Back to the sailor.  We’d finally finished lunch and she’d only encroached on two tables of people who were all very charming and looked over to me with a “Aaaah, bless her” look which was much more preferable than the “You poor thing, you must want to hide under a table” expression.  At the bar was a rugged, sandy-haired chap with tattoos, cropped hair and a gleaming white shirt.  He’d popped in for a pint as he knew the barman and I’d heard “Yes, back onboard on the 26th” which made me think he was off duty for the holidays.  Mum made a beeline for him.  For some inexplicable reason she started tugging his ears and then kept stroking the sleeve on his shirt.  “Sonia !!!!”  full volume.  “Sonia !!!! Here’s a man who can do his own ironing.  Come and meet my daughter”.  Oh no, please no, not another dragging.  Dragged he was – across the restaurant – in between waitresses trying to serve cheese and biscuits – and sat down.  “This is my daughter – isn’t she beautiful – she’s single you know and wanted you to come over and talk to her”.  I didn’t of course.  I mumbled an apology for interrupting his Christmas drink and then Mum, who’d never done this before, got up and sat on his lap.  He was smiling now, then looked at me and winked.  Looked at Mum, winked at her and winked back at me again.  Time to go.  I never like talking down to Mum in public, after all it’s her doing all the behaviour, not me, but in this case I had to.  “Come on Mum, we need to get you home – sorry about this … she’s had a few too many Babychams”.  He continued smiling and winking then offered to give us a lift.  “A lift – oh yes, Sonia darling – you get a lift.  I’ll just stay here.” It’s all a bit of a blur, but suffice to say, when I explained calmly to the sailor that it was just my eccentric Mum being inappropriate, he was embarrassed as he’d obviously been picking up on the wrong cues that a flame-haired petite woman and her dressed up daughter were up for it.  Major back-tracking, spluttering, squaring of shoulders and he went back to the bar.  I offered to buy him a drink to say sorry, but that wasn’t going to happen.

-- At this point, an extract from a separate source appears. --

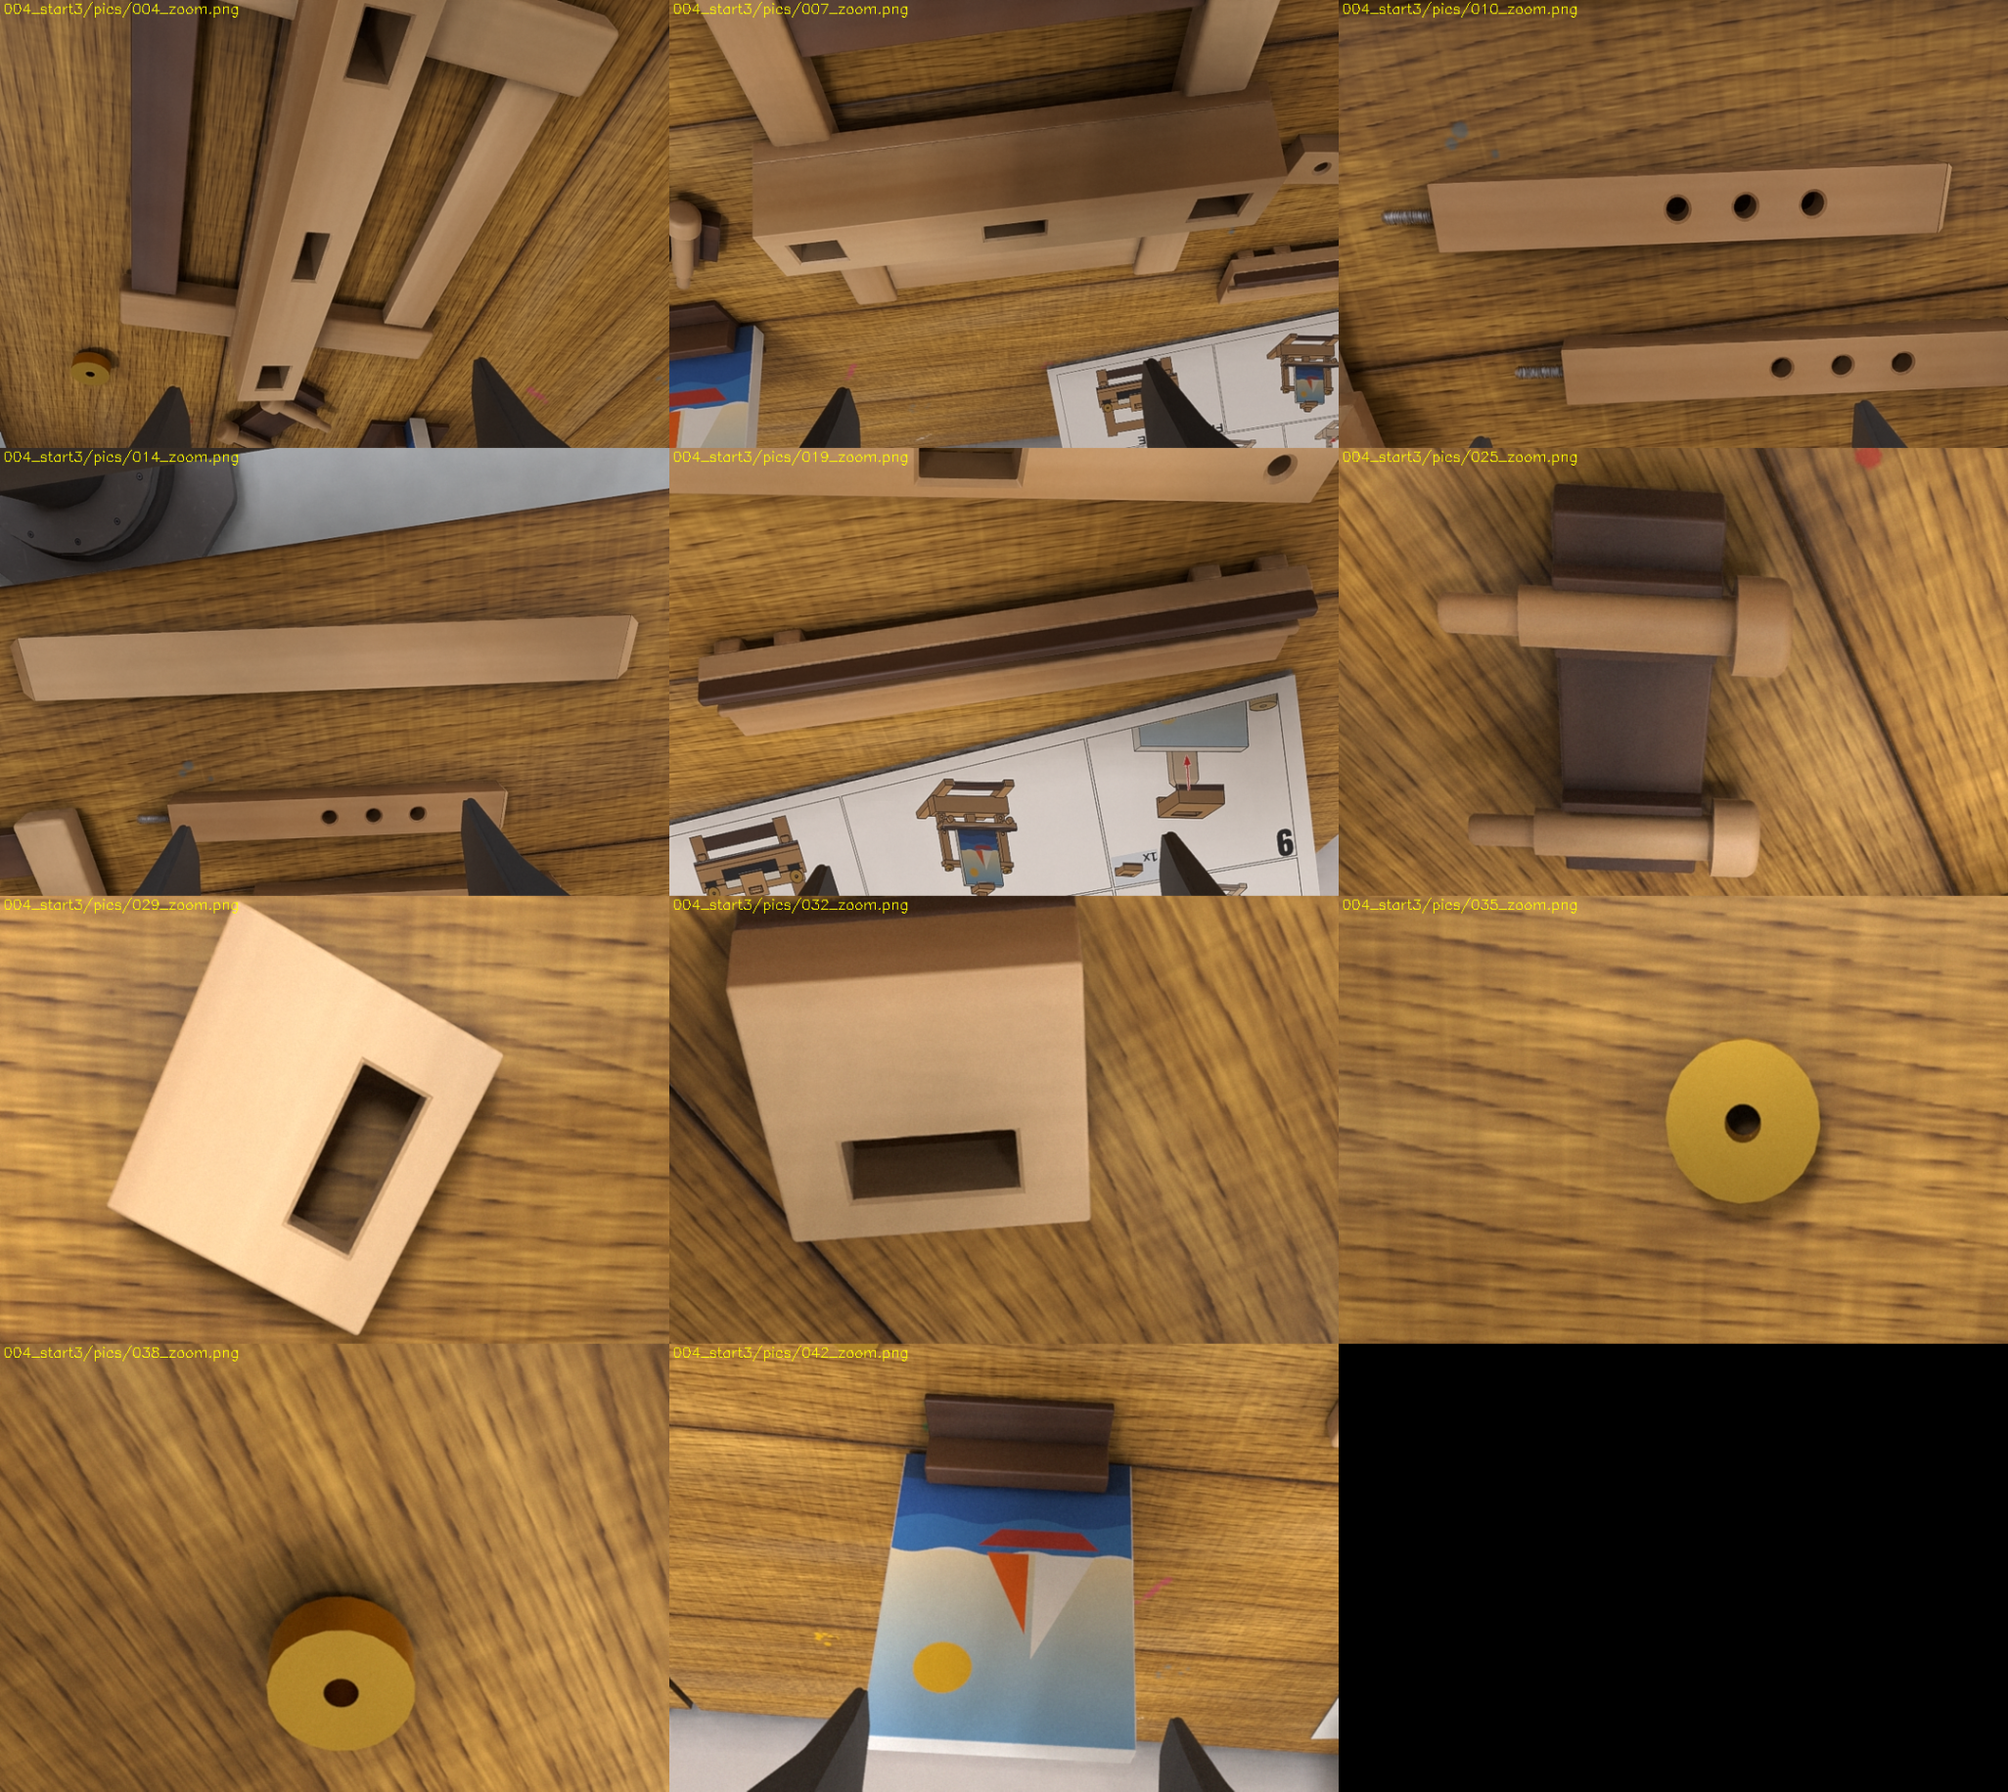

She’s put in a request for Christmas dinner this year.  Boiled eggs with cucumber soldiers. She used to try and get me to eat that when I was little, but I refused.  Everyone knows that egg slips off cucumber sticks and you HAVE to have toast as TOAST IS NORMAL.  Thank the Universe for not being normal, that’s what I say.  We need to be less worried about what other people think and love the person underneath it all and if they want cucumber soldiers with boiled eggs, that’s fine.  Luckily there were no soldiers in the pub that Christmas or she would no doubt have had them lined up and saluting her wide-eyed, crumpled heap of a daughter in the corner.

Mum – you’re not Christmas crackers – you’re a Christmas Angel.